Durante estos años, la mala suerte, la sangría de patadas y las lesiones que ha cosechado Neymar nos ha hecho perdernos el máximo potencial de un futbolista histórico. Así, ha jugado parcialmente o tocado el Mundial 2014 de Brasil, el Mundial 2018 de Rusia, la Copa de Europa 2018, la Copa de Europa 2019 y Copa América 2019. El PSG nunca había alcanzado la final de la Champions League en ocho temporadas desde que el jeque realizara su aportación millonaria. Hasta que llegó Neymar y lo consiguiera la primera vez que estuvo sano. No es casualidad ni una moneda de cara a consecuencia del nuevo formato. Es el resultado de tener a uno de los tres mejores jugadores del mundo y al más desequilibrante en tu equipo.

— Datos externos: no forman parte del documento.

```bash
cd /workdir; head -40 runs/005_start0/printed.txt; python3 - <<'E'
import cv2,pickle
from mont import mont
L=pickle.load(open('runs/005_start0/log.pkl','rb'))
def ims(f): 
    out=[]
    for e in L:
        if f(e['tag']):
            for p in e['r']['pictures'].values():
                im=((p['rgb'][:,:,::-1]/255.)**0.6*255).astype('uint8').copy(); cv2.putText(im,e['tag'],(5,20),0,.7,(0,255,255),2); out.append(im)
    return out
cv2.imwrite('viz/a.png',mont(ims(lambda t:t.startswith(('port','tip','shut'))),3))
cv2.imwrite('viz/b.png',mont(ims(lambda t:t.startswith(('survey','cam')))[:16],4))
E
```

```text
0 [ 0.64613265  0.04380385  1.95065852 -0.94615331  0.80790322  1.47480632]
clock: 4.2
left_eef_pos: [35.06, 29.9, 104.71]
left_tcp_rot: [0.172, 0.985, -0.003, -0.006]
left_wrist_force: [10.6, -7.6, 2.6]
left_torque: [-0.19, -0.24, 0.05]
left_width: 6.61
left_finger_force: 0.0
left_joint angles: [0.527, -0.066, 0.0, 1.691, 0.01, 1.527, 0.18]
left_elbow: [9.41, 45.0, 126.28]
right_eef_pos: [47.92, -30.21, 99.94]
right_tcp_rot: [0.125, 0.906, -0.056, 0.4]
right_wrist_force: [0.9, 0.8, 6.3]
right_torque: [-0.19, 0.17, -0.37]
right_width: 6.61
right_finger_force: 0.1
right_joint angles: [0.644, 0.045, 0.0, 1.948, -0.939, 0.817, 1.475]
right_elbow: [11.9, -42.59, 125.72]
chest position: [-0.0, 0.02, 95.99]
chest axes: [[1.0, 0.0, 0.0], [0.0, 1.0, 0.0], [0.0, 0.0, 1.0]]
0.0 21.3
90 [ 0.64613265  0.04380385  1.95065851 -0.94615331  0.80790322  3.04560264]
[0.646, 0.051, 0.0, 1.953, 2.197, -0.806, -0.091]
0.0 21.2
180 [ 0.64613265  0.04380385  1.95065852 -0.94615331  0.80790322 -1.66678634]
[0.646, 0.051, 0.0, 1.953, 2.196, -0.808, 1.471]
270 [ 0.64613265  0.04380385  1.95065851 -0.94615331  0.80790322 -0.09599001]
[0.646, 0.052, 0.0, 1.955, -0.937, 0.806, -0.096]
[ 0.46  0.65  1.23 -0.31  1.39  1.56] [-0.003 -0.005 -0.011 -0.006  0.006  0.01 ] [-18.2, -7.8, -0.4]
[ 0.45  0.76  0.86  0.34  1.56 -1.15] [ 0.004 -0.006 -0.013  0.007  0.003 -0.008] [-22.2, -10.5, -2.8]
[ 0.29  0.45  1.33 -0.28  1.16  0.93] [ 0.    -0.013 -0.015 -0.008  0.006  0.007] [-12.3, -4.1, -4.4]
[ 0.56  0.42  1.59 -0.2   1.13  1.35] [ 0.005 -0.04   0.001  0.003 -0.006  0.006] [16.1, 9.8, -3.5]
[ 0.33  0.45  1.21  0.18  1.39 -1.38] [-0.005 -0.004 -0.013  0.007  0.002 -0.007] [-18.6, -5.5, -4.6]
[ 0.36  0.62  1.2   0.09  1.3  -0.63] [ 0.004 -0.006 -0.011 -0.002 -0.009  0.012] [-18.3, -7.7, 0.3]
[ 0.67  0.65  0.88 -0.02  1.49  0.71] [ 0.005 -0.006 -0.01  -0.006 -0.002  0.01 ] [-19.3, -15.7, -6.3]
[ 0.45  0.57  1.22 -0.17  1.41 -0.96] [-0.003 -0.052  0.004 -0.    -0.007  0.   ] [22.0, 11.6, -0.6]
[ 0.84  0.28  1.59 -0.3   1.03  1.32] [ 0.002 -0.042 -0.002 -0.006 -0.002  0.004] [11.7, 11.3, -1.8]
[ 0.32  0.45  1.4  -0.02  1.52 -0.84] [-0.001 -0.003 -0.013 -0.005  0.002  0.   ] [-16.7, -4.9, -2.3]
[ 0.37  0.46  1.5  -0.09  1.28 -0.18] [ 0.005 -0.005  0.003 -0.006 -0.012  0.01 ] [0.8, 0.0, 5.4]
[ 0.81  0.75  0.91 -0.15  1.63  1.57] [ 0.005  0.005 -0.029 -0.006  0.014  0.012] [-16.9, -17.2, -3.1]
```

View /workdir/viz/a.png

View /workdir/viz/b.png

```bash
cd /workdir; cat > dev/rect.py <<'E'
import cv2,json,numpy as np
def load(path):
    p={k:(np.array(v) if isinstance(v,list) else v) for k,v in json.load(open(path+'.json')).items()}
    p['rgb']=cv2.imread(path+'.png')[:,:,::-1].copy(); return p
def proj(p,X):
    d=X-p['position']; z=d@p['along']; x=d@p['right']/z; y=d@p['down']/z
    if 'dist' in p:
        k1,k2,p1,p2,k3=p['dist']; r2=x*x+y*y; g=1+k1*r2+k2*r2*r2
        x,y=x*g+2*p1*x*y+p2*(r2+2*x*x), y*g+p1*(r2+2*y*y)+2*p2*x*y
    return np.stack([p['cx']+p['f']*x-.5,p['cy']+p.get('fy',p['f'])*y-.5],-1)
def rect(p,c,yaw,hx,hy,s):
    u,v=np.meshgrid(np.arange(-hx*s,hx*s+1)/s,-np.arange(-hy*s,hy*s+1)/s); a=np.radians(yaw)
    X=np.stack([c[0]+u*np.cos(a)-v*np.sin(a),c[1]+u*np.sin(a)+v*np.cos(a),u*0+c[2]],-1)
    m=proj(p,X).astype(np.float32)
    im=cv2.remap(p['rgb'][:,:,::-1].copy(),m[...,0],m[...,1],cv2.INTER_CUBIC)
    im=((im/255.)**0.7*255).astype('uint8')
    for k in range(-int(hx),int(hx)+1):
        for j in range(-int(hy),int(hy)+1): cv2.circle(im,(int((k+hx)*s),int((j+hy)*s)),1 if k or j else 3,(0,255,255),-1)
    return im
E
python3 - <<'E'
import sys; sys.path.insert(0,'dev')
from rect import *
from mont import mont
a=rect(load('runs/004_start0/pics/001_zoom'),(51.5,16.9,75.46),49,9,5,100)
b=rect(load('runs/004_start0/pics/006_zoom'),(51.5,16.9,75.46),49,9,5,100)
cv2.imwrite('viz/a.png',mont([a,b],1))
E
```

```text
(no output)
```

El brasileño no estuvo atinado en la definición ni ante el Bayern de Múnich ni en esta fase final, pero eso no debería tapar el volumen de ocasiones y el arsenal de fútbol que ha gestado para su equipo. Tampoco la demostración de liderazgo frente a un Kylian Mbappé que se encuentra muy cómodo a la sombra del ‘10’. Al brasileño no le ha matado (solo) el poco acierto en área rival en esta final, sino la soledad en el ataque parisino y la falta de cintura de su entrenador para dibujarle el mejor ecosistema posible donde mostrar su torrente de fútbol.

En los próximos días tendremos que leer críticas voraces contra Neymar. “Fue ridículo, no apareció en toda la fase final”, “de nuevo no marcó la diferencia” y la más nostálgica “jamás se tuvo que ir del Barça”. Y es que, a sus 28 años, Neymar ya no solo se enfrenta contra los rivales, las expectativas, la historia y el tiempo; también lo hace contra una opinión pública que vuelca sus frustraciones en su alegría y que solo es feliz cuando el genio brasileño derrama sus lágrimas sobre el césped. Es momento de que sus críticos aprovechen y se regocijen en la derrota, porque Neymar no tardará en volver a levantarse y acercar a su equipo hacia la victoria. Como siempre ha hecho.